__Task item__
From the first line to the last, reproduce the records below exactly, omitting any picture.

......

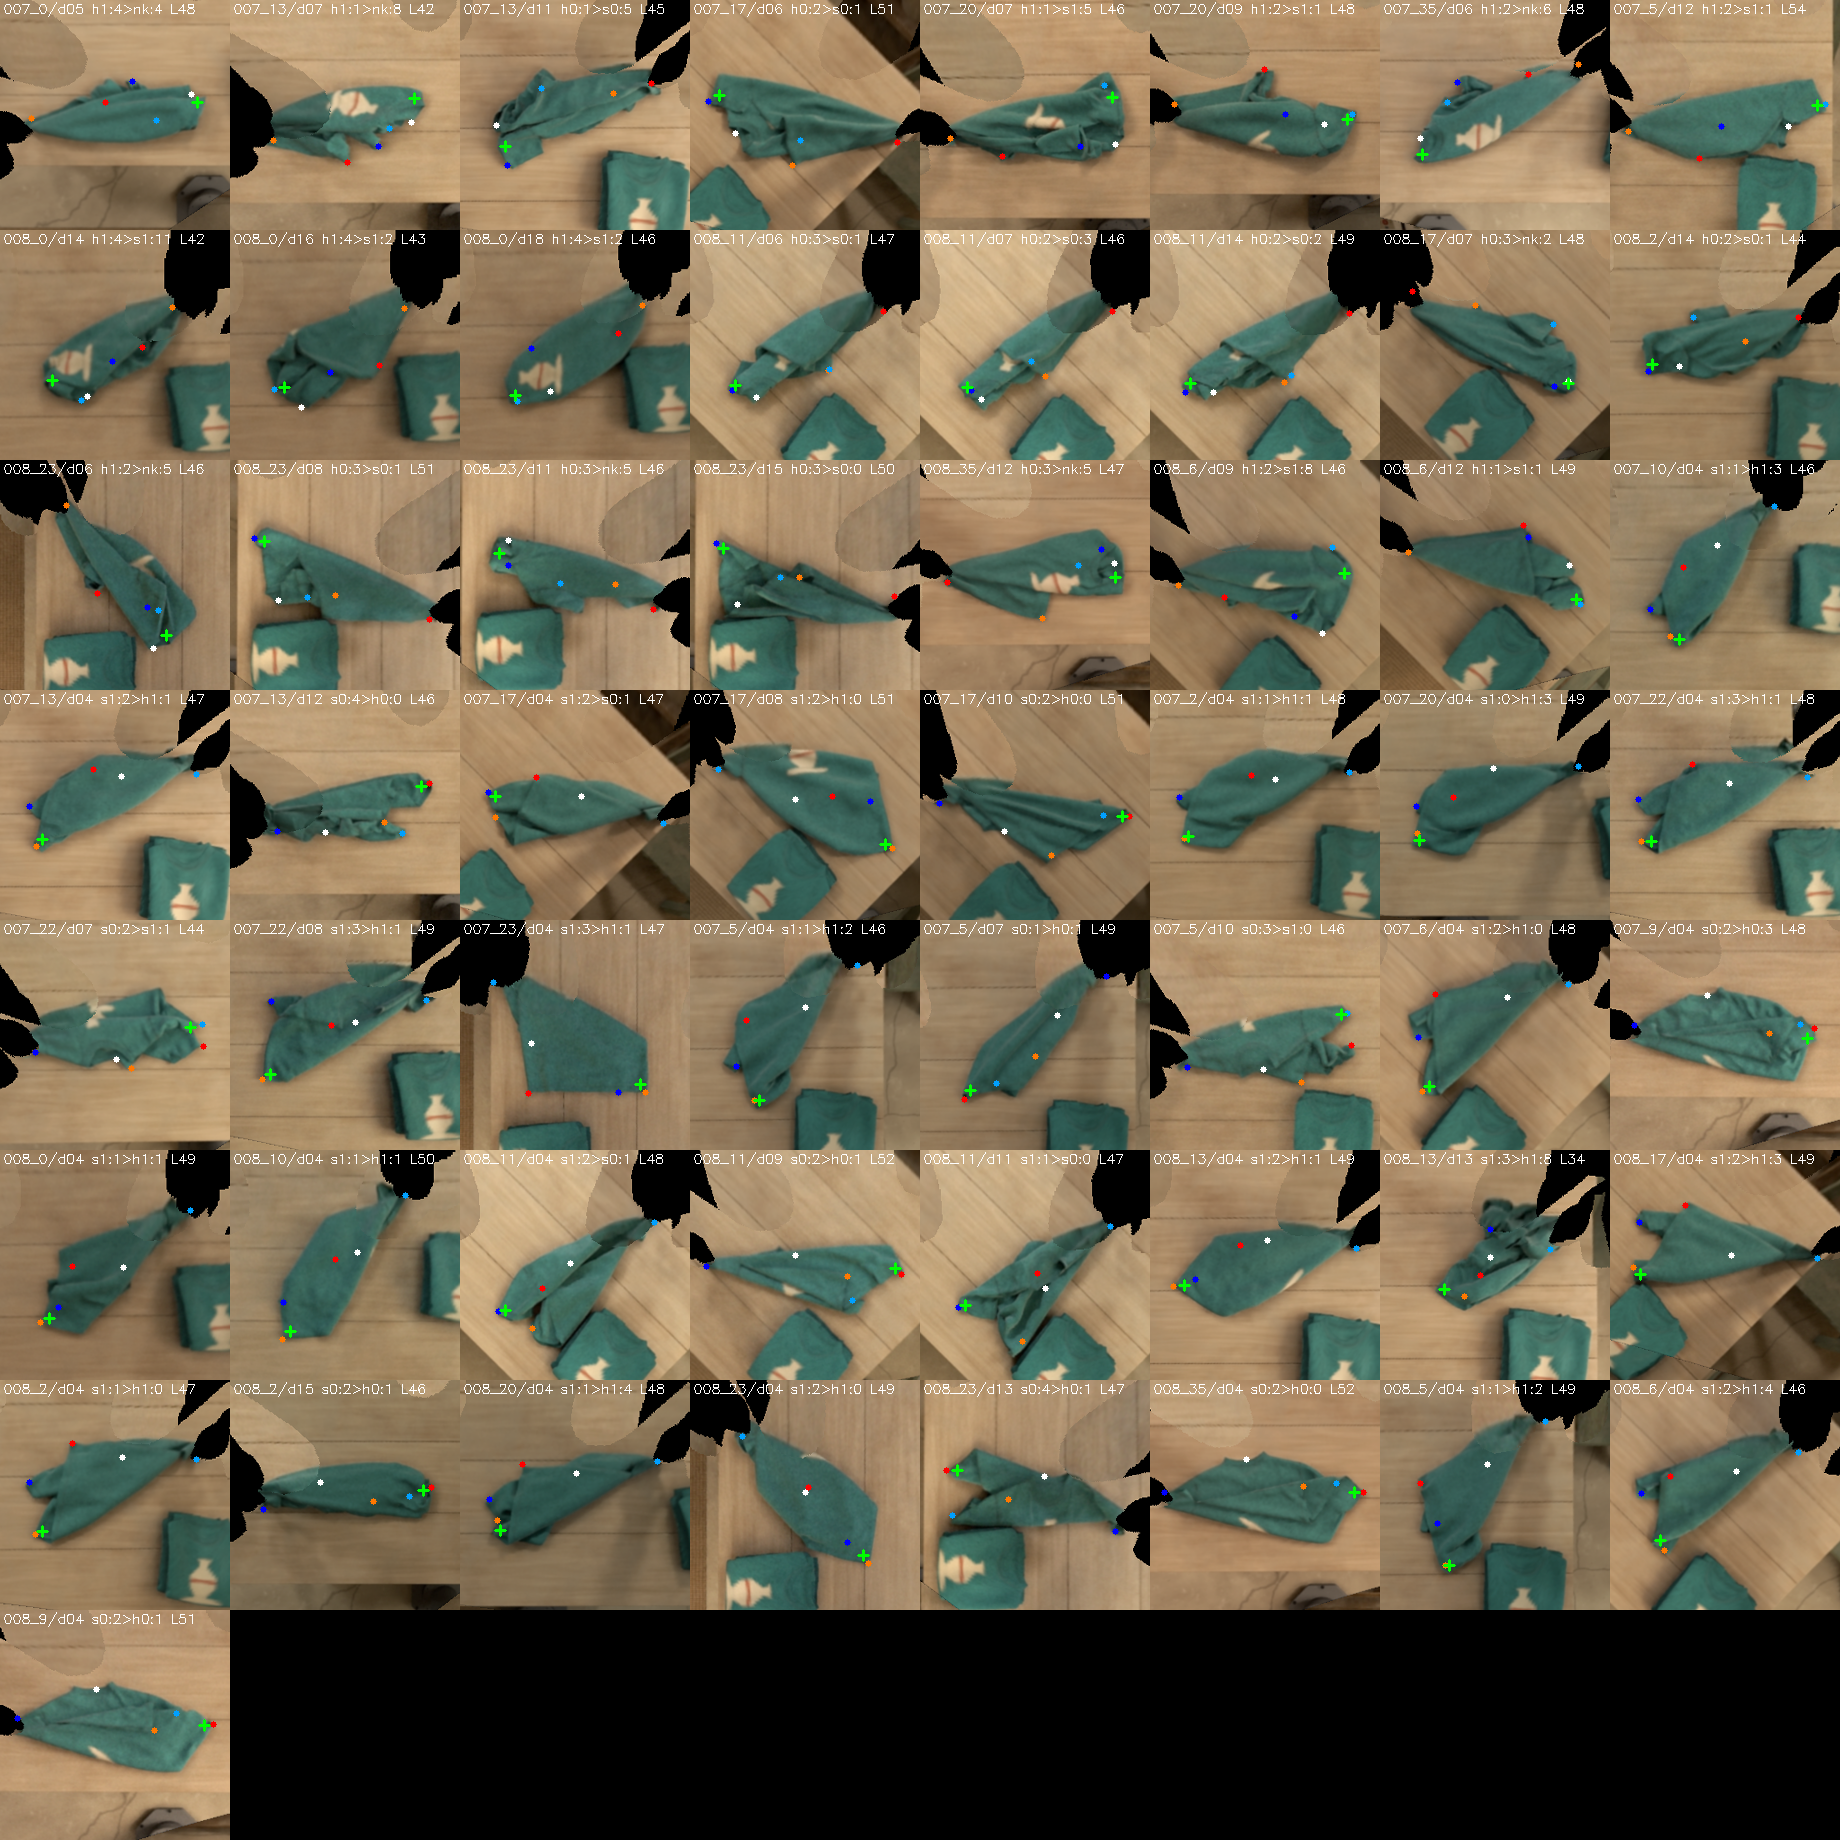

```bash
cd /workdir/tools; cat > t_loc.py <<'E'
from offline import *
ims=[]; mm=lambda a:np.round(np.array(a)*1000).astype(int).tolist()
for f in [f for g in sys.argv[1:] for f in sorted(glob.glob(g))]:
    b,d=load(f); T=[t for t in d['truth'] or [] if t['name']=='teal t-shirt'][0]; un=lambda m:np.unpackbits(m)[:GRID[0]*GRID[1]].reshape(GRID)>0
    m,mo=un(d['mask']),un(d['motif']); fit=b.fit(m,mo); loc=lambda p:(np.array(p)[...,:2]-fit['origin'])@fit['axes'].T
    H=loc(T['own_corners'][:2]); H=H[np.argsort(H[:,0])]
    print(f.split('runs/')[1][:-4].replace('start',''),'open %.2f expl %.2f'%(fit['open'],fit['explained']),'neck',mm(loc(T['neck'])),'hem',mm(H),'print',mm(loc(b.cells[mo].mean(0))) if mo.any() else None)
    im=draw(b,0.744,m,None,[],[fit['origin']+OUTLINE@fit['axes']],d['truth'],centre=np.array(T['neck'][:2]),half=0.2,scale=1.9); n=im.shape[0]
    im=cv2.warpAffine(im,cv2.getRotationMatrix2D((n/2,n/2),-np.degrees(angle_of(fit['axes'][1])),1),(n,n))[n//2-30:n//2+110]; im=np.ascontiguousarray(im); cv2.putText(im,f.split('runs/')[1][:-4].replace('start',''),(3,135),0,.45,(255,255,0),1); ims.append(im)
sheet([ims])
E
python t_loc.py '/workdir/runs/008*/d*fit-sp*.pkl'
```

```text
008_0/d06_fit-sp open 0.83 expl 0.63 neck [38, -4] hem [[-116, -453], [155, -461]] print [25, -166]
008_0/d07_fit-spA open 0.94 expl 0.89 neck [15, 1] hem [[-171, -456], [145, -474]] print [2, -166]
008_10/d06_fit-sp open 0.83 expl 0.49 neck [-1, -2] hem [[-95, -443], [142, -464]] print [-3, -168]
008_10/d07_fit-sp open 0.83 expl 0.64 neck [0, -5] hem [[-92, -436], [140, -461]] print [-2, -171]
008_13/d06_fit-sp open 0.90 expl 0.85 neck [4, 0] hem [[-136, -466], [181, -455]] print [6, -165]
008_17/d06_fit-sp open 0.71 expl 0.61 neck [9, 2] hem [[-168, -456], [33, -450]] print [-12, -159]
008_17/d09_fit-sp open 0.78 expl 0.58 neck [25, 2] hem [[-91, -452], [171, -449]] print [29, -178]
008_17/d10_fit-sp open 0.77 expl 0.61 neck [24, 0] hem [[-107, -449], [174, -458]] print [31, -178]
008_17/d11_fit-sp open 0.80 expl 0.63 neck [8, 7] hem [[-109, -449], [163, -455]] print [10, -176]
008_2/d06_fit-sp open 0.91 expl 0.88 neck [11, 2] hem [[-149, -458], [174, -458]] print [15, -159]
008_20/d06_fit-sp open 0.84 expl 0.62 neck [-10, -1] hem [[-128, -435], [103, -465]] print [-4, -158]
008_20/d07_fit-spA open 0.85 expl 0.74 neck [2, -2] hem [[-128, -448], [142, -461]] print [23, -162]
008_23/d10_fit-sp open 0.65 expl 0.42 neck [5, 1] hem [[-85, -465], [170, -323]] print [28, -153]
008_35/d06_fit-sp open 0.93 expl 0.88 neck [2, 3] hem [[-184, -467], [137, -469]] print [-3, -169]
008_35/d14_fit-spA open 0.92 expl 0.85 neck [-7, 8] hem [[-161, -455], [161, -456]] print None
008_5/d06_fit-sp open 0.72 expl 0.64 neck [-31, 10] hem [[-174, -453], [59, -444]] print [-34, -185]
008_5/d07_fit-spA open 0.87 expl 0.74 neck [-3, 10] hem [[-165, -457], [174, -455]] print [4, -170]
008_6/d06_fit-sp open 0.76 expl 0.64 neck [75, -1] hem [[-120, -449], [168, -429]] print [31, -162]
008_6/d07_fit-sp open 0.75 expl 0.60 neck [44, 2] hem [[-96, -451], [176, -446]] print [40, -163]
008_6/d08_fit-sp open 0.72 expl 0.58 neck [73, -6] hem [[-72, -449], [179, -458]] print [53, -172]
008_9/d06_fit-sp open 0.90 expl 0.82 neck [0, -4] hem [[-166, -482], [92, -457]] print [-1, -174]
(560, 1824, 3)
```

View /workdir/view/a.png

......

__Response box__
```bash
cd /workdir/tools; cat > t_loc.py <<'E'
from offline import *
ims=[]; mm=lambda a:np.round(np.array(a)*1000).astype(int).tolist()
for f in [f for g in sys.argv[1:] for f in sorted(glob.glob(g))]:
    b,d=load(f); T=[t for t in d['truth'] or [] if t['name']=='teal t-shirt'][0]; un=lambda m:np.unpackbits(m)[:GRID[0]*GRID[1]].reshape(GRID)>0
    m,mo=un(d['mask']),un(d['motif']); fit=b.fit(m,mo); loc=lambda p:(np.array(p)[...,:2]-fit['origin'])@fit['axes'].T
    H=loc(T['own_corners'][:2]); H=H[np.argsort(H[:,0])]
    print(f.split('runs/')[1][:-4].replace('start',''),'open %.2f expl %.2f'%(fit['open'],fit['explained']),'neck',mm(loc(T['neck'])),'hem',mm(H),'print',mm(loc(b.cells[mo].mean(0))) if mo.any() else None)
    im=draw(b,0.744,m,None,[],[fit['origin']+OUTLINE@fit['axes']],d['truth'],centre=np.array(T['neck'][:2]),half=0.2,scale=1.9); n=im.shape[0]
    im=cv2.warpAffine(im,cv2.getRotationMatrix2D((n/2,n/2),-np.degrees(angle_of(fit['axes'][1])),1),(n,n))[n//2-30:n//2+110]; im=np.ascontiguousarray(im); cv2.putText(im,f.split('runs/')[1][:-4].replace('start',''),(3,135),0,.45,(255,255,0),1); ims.append(im)
sheet([ims])
E
python t_loc.py '/workdir/runs/008*/d*fit-sp*.pkl'
```

```text
008_0/d06_fit-sp open 0.83 expl 0.63 neck [38, -4] hem [[-116, -453], [155, -461]] print [25, -166]
008_0/d07_fit-spA open 0.94 expl 0.89 neck [15, 1] hem [[-171, -456], [145, -474]] print [2, -166]
008_10/d06_fit-sp open 0.83 expl 0.49 neck [-1, -2] hem [[-95, -443], [142, -464]] print [-3, -168]
008_10/d07_fit-sp open 0.83 expl 0.64 neck [0, -5] hem [[-92, -436], [140, -461]] print [-2, -171]
008_13/d06_fit-sp open 0.90 expl 0.85 neck [4, 0] hem [[-136, -466], [181, -455]] print [6, -165]
008_17/d06_fit-sp open 0.71 expl 0.61 neck [9, 2] hem [[-168, -456], [33, -450]] print [-12, -159]
008_17/d09_fit-sp open 0.78 expl 0.58 neck [25, 2] hem [[-91, -452], [171, -449]] print [29, -178]
008_17/d10_fit-sp open 0.77 expl 0.61 neck [24, 0] hem [[-107, -449], [174, -458]] print [31, -178]
008_17/d11_fit-sp open 0.80 expl 0.63 neck [8, 7] hem [[-109, -449], [163, -455]] print [10, -176]
008_2/d06_fit-sp open 0.91 expl 0.88 neck [11, 2] hem [[-149, -458], [174, -458]] print [15, -159]
008_20/d06_fit-sp open 0.84 expl 0.62 neck [-10, -1] hem [[-128, -435], [103, -465]] print [-4, -158]
008_20/d07_fit-spA open 0.85 expl 0.74 neck [2, -2] hem [[-128, -448], [142, -461]] print [23, -162]
008_23/d10_fit-sp open 0.65 expl 0.42 neck [5, 1] hem [[-85, -465], [170, -323]] print [28, -153]
008_35/d06_fit-sp open 0.93 expl 0.88 neck [2, 3] hem [[-184, -467], [137, -469]] print [-3, -169]
008_35/d14_fit-spA open 0.92 expl 0.85 neck [-7, 8] hem [[-161, -455], [161, -456]] print None
008_5/d06_fit-sp open 0.72 expl 0.64 neck [-31, 10] hem [[-174, -453], [59, -444]] print [-34, -185]
008_5/d07_fit-spA open 0.87 expl 0.74 neck [-3, 10] hem [[-165, -457], [174, -455]] print [4, -170]
008_6/d06_fit-sp open 0.76 expl 0.64 neck [75, -1] hem [[-120, -449], [168, -429]] print [31, -162]
008_6/d07_fit-sp open 0.75 expl 0.60 neck [44, 2] hem [[-96, -451], [176, -446]] print [40, -163]
008_6/d08_fit-sp open 0.72 expl 0.58 neck [73, -6] hem [[-72, -449], [179, -458]] print [53, -172]
008_9/d06_fit-sp open 0.90 expl 0.82 neck [0, -4] hem [[-166, -482], [92, -457]] print [-1, -174]
(560, 1824, 3)
```

View /workdir/view/a.png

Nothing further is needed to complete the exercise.